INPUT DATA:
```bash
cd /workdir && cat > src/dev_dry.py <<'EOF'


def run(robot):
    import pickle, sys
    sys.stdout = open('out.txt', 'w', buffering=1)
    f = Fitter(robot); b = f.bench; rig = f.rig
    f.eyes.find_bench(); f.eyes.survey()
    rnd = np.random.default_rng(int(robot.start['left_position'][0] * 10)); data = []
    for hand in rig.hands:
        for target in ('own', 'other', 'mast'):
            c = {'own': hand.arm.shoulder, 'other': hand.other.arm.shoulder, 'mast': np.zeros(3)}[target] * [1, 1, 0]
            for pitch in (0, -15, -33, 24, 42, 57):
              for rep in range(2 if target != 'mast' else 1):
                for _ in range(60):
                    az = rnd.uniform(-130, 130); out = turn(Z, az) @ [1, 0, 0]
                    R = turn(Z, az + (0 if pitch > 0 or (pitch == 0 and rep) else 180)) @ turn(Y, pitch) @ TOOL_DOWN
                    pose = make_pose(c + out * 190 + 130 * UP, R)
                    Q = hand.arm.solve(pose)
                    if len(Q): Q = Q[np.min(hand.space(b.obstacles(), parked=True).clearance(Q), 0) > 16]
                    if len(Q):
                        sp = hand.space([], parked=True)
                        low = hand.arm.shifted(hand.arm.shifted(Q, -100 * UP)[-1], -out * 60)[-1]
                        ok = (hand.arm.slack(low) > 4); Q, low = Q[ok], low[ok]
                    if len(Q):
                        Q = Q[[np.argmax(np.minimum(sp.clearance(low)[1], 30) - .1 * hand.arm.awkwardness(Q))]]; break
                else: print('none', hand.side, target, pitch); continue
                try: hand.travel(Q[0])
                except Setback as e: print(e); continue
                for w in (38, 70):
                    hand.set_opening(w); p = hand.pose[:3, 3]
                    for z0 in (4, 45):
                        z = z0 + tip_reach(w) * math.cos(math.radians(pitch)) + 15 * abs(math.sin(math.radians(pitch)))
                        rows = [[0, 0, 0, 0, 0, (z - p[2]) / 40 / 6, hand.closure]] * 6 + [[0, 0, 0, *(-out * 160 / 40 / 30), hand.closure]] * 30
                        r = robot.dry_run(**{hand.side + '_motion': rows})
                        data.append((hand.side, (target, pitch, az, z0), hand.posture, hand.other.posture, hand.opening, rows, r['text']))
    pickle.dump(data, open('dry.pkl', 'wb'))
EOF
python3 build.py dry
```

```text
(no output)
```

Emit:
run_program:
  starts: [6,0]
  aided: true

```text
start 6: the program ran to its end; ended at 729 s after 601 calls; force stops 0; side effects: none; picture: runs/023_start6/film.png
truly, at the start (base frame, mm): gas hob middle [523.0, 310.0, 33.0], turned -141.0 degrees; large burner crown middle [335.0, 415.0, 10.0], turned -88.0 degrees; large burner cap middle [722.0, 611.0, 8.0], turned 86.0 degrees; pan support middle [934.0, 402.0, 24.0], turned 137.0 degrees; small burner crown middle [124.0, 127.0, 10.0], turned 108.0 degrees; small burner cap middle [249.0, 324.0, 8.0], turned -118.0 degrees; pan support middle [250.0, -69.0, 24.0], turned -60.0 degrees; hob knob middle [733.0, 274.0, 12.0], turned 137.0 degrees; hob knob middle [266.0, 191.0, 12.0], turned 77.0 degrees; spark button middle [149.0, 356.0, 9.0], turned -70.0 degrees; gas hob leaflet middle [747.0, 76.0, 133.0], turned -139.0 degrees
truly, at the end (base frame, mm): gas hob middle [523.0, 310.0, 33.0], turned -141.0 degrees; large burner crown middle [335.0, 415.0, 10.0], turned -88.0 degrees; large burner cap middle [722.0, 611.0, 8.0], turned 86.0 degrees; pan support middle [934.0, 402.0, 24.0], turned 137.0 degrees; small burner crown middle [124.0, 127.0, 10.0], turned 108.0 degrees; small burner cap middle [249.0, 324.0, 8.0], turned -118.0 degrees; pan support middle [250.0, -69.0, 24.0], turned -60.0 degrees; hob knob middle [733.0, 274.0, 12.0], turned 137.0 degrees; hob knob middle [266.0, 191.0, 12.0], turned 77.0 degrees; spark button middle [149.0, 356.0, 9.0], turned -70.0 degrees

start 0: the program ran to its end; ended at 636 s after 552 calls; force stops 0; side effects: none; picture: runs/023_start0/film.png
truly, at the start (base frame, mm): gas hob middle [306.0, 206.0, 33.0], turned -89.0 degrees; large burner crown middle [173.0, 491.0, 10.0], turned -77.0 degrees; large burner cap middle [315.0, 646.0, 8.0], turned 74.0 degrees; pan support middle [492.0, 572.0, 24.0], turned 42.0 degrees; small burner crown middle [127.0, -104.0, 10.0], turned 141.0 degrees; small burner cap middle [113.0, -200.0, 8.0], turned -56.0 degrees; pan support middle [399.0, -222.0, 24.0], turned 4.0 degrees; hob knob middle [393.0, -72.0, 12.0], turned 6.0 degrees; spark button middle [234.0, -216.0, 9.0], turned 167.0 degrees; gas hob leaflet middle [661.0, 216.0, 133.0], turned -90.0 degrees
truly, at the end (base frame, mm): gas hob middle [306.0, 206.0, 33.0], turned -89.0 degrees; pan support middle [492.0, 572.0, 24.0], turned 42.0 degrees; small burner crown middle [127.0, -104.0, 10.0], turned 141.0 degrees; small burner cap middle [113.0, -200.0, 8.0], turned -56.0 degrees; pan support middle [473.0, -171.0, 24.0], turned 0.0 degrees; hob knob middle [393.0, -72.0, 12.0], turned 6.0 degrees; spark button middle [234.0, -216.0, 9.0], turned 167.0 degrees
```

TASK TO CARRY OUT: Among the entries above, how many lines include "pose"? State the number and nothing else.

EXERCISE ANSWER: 3